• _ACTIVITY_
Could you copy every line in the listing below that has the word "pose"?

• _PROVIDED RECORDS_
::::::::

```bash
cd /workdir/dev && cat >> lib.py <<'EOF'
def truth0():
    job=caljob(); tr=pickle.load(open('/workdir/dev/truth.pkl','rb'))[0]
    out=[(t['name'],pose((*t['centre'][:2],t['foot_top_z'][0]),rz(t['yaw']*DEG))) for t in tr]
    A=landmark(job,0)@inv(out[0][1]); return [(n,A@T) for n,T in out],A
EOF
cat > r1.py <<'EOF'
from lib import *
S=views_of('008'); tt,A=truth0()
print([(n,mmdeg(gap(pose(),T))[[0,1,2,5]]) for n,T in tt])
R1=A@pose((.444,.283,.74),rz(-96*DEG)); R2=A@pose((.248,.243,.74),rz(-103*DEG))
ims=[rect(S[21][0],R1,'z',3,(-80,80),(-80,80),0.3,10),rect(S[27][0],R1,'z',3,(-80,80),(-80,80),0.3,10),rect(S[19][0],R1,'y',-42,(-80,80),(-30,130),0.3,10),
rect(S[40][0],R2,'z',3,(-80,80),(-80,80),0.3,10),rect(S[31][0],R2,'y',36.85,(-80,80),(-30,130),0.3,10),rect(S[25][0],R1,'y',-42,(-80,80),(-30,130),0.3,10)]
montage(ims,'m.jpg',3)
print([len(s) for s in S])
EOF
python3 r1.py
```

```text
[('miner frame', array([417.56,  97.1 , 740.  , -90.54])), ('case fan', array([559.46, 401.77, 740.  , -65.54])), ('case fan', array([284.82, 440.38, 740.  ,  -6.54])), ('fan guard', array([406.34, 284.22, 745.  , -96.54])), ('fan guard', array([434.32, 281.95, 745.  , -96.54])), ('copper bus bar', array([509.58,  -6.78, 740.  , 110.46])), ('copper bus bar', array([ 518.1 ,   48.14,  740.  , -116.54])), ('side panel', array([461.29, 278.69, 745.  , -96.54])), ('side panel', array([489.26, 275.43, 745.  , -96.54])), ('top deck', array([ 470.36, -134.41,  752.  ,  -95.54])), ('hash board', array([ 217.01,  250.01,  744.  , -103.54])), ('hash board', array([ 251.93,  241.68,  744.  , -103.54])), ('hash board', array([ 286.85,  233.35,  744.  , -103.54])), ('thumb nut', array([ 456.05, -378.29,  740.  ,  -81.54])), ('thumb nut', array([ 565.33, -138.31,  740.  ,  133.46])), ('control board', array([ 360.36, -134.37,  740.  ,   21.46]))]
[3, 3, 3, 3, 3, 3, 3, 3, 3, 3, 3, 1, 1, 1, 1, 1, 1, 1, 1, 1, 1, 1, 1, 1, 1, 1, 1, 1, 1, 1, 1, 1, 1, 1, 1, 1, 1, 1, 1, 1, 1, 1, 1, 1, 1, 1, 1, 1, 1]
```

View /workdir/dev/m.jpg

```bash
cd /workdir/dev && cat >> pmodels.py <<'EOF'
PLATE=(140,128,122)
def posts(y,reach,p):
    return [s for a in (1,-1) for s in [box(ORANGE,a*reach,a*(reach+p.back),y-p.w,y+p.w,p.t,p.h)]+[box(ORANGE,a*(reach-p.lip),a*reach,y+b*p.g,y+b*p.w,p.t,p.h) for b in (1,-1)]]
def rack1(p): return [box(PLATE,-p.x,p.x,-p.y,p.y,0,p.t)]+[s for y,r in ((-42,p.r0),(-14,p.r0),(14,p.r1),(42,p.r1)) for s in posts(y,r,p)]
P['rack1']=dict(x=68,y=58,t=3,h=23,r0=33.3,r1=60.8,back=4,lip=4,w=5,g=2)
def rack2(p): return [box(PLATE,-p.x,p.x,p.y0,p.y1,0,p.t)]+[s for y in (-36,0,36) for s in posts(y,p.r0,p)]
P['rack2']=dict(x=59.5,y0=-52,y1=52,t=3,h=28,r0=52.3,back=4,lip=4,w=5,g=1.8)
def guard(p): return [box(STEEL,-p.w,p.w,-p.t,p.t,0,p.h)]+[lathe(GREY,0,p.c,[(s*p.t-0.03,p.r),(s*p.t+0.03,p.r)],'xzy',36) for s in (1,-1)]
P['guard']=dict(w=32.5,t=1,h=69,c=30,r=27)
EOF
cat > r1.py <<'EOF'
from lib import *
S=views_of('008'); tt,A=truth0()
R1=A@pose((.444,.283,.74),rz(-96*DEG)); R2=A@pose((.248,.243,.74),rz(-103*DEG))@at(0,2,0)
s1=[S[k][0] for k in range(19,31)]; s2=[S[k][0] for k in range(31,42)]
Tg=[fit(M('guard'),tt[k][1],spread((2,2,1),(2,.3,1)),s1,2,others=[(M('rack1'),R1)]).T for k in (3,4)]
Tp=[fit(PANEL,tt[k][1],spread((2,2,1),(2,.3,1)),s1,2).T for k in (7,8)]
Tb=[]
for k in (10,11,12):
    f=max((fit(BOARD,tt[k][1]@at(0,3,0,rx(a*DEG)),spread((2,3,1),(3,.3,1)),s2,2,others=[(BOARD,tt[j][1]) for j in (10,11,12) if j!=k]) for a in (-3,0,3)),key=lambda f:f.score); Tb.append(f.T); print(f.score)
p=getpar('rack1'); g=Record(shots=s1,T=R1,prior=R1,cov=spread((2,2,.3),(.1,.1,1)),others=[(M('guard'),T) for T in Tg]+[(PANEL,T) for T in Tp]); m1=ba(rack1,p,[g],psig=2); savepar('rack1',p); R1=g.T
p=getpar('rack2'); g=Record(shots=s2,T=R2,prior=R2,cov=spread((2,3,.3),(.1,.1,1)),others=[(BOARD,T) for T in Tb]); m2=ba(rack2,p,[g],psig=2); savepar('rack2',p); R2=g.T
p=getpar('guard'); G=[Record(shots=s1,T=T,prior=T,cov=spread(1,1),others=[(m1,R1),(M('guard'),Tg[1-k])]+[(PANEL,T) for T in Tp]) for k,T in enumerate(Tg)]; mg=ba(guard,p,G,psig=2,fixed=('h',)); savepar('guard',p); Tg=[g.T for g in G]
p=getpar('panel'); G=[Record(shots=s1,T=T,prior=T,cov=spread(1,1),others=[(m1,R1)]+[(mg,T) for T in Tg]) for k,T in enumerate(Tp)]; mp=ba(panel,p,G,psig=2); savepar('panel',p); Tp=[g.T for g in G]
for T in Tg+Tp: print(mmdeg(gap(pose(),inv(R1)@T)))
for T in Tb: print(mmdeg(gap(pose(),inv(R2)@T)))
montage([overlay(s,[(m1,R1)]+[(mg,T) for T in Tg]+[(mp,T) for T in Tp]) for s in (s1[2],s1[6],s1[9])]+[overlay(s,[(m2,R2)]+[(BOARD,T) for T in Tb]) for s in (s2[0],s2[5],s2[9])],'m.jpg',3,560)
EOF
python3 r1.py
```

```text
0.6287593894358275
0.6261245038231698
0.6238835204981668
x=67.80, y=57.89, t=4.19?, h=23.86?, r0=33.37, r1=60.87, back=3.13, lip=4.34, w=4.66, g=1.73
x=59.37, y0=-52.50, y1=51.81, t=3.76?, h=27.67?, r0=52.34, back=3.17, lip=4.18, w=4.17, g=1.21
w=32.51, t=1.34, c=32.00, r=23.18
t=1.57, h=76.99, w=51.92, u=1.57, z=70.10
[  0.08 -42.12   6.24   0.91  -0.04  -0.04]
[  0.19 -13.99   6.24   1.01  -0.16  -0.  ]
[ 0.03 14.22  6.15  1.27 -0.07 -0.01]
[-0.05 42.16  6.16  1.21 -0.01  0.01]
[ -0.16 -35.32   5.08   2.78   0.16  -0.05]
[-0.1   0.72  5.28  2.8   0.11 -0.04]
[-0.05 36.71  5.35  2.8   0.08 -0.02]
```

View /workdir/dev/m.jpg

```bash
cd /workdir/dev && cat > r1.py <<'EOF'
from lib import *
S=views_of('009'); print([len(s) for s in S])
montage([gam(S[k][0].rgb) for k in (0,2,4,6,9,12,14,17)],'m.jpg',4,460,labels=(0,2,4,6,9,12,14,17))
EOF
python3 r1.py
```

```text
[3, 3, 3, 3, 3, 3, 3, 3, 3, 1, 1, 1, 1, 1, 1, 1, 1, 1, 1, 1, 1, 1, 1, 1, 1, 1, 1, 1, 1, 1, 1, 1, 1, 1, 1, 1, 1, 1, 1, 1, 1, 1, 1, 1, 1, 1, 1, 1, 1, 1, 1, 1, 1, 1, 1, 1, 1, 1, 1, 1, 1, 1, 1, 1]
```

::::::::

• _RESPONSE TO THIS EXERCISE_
    out=[(t['name'],pose((*t['centre'][:2],t['foot_top_z'][0]),rz(t['yaw']*DEG))) for t in tr]
print([(n,mmdeg(gap(pose(),T))[[0,1,2,5]]) for n,T in tt])
R1=A@pose((.444,.283,.74),rz(-96*DEG)); R2=A@pose((.248,.243,.74),rz(-103*DEG))
R1=A@pose((.444,.283,.74),rz(-96*DEG)); R2=A@pose((.248,.243,.74),rz(-103*DEG))@at(0,2,0)
for T in Tg+Tp: print(mmdeg(gap(pose(),inv(R1)@T)))
for T in Tb: print(mmdeg(gap(pose(),inv(R2)@T)))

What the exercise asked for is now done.